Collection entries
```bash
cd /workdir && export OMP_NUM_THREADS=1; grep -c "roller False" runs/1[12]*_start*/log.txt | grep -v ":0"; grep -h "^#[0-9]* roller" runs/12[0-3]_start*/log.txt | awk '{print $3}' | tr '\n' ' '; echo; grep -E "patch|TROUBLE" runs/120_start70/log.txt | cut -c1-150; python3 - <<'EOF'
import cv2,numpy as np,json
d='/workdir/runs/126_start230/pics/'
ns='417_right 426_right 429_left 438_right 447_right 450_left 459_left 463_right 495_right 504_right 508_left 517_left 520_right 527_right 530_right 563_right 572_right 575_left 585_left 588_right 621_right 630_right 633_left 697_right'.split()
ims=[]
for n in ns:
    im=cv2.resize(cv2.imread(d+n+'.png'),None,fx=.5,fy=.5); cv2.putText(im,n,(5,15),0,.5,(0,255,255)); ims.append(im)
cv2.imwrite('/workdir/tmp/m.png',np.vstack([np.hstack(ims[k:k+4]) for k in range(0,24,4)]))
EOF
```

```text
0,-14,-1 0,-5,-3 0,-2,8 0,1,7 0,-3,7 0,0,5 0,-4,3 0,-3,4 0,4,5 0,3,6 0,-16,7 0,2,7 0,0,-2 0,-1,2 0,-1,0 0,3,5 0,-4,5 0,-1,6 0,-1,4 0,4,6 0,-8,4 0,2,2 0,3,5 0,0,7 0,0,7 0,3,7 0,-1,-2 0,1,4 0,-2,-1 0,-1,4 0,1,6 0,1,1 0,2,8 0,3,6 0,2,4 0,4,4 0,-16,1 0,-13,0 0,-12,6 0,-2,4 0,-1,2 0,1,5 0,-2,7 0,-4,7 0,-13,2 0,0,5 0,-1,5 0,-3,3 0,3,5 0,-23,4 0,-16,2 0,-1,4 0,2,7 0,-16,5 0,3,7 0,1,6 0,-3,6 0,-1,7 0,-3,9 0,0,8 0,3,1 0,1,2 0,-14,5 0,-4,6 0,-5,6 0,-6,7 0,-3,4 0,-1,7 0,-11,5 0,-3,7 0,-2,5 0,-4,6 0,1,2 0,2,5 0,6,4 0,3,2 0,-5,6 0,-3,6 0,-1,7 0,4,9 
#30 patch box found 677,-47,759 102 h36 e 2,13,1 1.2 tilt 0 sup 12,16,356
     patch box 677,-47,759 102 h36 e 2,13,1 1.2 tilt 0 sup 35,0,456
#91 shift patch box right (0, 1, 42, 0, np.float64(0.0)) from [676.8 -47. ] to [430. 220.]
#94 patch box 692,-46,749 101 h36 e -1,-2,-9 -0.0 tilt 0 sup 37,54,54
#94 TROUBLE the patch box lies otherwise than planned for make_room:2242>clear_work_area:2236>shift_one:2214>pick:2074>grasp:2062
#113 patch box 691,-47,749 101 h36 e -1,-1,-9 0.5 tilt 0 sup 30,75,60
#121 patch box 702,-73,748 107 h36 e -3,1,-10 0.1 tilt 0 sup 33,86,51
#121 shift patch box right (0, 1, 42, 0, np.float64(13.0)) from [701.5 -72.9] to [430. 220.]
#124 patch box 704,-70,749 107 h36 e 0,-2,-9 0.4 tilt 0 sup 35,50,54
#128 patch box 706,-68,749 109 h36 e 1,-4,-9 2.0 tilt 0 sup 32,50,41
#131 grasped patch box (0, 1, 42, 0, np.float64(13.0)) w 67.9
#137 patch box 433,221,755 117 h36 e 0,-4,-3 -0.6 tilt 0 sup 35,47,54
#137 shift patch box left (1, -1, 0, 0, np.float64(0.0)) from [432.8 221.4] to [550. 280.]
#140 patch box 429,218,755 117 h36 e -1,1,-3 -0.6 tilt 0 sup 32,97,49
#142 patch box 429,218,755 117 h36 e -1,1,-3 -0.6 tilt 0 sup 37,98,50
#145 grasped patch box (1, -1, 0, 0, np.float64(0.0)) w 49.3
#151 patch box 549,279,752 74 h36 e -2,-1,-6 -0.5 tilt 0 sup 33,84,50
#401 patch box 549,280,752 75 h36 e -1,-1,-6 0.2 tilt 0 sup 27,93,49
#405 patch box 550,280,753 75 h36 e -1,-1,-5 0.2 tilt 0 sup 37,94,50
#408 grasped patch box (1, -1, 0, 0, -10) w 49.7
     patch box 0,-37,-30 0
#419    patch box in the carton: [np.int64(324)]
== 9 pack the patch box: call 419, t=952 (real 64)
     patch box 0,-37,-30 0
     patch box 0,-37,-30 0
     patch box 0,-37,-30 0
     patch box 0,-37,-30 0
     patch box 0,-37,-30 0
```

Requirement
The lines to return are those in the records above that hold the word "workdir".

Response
cd /workdir && export OMP_NUM_THREADS=1; grep -c "roller False" runs/1[12]*_start*/log.txt | grep -v ":0"; grep -h "^#[0-9]* roller" runs/12[0-3]_start*/log.txt | awk '{print $3}' | tr '\n' ' '; echo; grep -E "patch|TROUBLE" runs/120_start70/log.txt | cut -c1-150; python3 - <<'EOF'
d='/workdir/runs/126_start230/pics/'
cv2.imwrite('/workdir/tmp/m.png',np.vstack([np.hstack(ims[k:k+4]) for k in range(0,24,4)]))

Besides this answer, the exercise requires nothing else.